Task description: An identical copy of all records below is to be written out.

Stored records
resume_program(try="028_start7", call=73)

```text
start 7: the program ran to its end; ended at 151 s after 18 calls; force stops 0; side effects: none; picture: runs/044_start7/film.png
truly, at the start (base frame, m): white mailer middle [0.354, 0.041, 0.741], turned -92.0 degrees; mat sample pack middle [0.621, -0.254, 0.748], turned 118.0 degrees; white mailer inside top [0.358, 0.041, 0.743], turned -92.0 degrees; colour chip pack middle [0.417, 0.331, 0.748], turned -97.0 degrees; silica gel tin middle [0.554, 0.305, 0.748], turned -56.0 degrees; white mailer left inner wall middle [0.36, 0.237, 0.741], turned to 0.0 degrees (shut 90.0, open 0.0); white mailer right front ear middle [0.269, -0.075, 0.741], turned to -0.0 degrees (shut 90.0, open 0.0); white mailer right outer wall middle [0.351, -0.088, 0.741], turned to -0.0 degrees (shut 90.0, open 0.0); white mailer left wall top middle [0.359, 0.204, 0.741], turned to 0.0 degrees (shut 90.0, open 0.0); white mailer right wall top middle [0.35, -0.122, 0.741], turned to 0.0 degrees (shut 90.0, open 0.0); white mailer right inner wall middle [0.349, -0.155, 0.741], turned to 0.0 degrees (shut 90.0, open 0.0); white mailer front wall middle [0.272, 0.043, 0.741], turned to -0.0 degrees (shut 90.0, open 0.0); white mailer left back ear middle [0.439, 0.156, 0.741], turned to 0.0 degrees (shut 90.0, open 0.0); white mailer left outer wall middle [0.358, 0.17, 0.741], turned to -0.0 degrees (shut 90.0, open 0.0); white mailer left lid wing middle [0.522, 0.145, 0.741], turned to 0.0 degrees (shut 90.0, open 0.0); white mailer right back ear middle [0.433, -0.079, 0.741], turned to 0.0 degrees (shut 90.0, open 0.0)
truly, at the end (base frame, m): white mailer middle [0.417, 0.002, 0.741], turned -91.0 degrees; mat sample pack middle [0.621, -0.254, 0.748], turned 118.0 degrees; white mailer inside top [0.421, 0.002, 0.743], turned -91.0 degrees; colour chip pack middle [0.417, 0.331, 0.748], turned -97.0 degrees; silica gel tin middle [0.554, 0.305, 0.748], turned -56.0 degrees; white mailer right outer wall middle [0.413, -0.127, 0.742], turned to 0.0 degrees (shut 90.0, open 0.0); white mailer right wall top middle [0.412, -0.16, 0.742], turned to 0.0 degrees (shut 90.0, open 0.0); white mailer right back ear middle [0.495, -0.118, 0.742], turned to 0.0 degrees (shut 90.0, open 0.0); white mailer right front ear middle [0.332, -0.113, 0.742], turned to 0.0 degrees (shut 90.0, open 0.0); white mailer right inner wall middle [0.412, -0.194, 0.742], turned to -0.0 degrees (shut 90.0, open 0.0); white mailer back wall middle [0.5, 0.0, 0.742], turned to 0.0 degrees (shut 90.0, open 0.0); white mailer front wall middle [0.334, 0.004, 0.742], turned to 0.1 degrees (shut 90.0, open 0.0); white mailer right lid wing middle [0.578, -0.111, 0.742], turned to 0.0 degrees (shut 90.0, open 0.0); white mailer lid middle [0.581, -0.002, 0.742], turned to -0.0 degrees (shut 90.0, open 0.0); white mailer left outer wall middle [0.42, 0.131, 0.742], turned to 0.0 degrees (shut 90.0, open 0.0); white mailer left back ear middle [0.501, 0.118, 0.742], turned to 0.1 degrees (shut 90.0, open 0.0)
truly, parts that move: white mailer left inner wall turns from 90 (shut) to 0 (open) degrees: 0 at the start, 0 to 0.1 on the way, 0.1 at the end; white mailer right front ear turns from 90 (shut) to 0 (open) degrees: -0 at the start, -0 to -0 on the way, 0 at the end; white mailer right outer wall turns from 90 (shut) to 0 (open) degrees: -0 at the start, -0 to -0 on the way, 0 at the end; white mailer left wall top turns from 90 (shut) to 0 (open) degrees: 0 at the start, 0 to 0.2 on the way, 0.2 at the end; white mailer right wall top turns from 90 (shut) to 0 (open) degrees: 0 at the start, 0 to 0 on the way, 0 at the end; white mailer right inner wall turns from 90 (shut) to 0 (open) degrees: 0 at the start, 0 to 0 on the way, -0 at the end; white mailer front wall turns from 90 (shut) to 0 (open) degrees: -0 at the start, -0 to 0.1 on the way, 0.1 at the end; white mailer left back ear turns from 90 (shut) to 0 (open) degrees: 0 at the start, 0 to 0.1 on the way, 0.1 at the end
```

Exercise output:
resume_program(try="028_start7", call=73)

```text
start 7: the program ran to its end; ended at 151 s after 18 calls; force stops 0; side effects: none; picture: runs/044_start7/film.png
truly, at the start (base frame, m): white mailer middle [0.354, 0.041, 0.741], turned -92.0 degrees; mat sample pack middle [0.621, -0.254, 0.748], turned 118.0 degrees; white mailer inside top [0.358, 0.041, 0.743], turned -92.0 degrees; colour chip pack middle [0.417, 0.331, 0.748], turned -97.0 degrees; silica gel tin middle [0.554, 0.305, 0.748], turned -56.0 degrees; white mailer left inner wall middle [0.36, 0.237, 0.741], turned to 0.0 degrees (shut 90.0, open 0.0); white mailer right front ear middle [0.269, -0.075, 0.741], turned to -0.0 degrees (shut 90.0, open 0.0); white mailer right outer wall middle [0.351, -0.088, 0.741], turned to -0.0 degrees (shut 90.0, open 0.0); white mailer left wall top middle [0.359, 0.204, 0.741], turned to 0.0 degrees (shut 90.0, open 0.0); white mailer right wall top middle [0.35, -0.122, 0.741], turned to 0.0 degrees (shut 90.0, open 0.0); white mailer right inner wall middle [0.349, -0.155, 0.741], turned to 0.0 degrees (shut 90.0, open 0.0); white mailer front wall middle [0.272, 0.043, 0.741], turned to -0.0 degrees (shut 90.0, open 0.0); white mailer left back ear middle [0.439, 0.156, 0.741], turned to 0.0 degrees (shut 90.0, open 0.0); white mailer left outer wall middle [0.358, 0.17, 0.741], turned to -0.0 degrees (shut 90.0, open 0.0); white mailer left lid wing middle [0.522, 0.145, 0.741], turned to 0.0 degrees (shut 90.0, open 0.0); white mailer right back ear middle [0.433, -0.079, 0.741], turned to 0.0 degrees (shut 90.0, open 0.0)
truly, at the end (base frame, m): white mailer middle [0.417, 0.002, 0.741], turned -91.0 degrees; mat sample pack middle [0.621, -0.254, 0.748], turned 118.0 degrees; white mailer inside top [0.421, 0.002, 0.743], turned -91.0 degrees; colour chip pack middle [0.417, 0.331, 0.748], turned -97.0 degrees; silica gel tin middle [0.554, 0.305, 0.748], turned -56.0 degrees; white mailer right outer wall middle [0.413, -0.127, 0.742], turned to 0.0 degrees (shut 90.0, open 0.0); white mailer right wall top middle [0.412, -0.16, 0.742], turned to 0.0 degrees (shut 90.0, open 0.0); white mailer right back ear middle [0.495, -0.118, 0.742], turned to 0.0 degrees (shut 90.0, open 0.0); white mailer right front ear middle [0.332, -0.113, 0.742], turned to 0.0 degrees (shut 90.0, open 0.0); white mailer right inner wall middle [0.412, -0.194, 0.742], turned to -0.0 degrees (shut 90.0, open 0.0); white mailer back wall middle [0.5, 0.0, 0.742], turned to 0.0 degrees (shut 90.0, open 0.0); white mailer front wall middle [0.334, 0.004, 0.742], turned to 0.1 degrees (shut 90.0, open 0.0); white mailer right lid wing middle [0.578, -0.111, 0.742], turned to 0.0 degrees (shut 90.0, open 0.0); white mailer lid middle [0.581, -0.002, 0.742], turned to -0.0 degrees (shut 90.0, open 0.0); white mailer left outer wall middle [0.42, 0.131, 0.742], turned to 0.0 degrees (shut 90.0, open 0.0); white mailer left back ear middle [0.501, 0.118, 0.742], turned to 0.1 degrees (shut 90.0, open 0.0)
truly, parts that move: white mailer left inner wall turns from 90 (shut) to 0 (open) degrees: 0 at the start, 0 to 0.1 on the way, 0.1 at the end; white mailer right front ear turns from 90 (shut) to 0 (open) degrees: -0 at the start, -0 to -0 on the way, 0 at the end; white mailer right outer wall turns from 90 (shut) to 0 (open) degrees: -0 at the start, -0 to -0 on the way, 0 at the end; white mailer left wall top turns from 90 (shut) to 0 (open) degrees: 0 at the start, 0 to 0.2 on the way, 0.2 at the end; white mailer right wall top turns from 90 (shut) to 0 (open) degrees: 0 at the start, 0 to 0 on the way, 0 at the end; white mailer right inner wall turns from 90 (shut) to 0 (open) degrees: 0 at the start, 0 to 0 on the way, -0 at the end; white mailer front wall turns from 90 (shut) to 0 (open) degrees: -0 at the start, -0 to 0.1 on the way, 0.1 at the end; white mailer left back ear turns from 90 (shut) to 0 (open) degrees: 0 at the start, 0 to 0.1 on the way, 0.1 at the end
```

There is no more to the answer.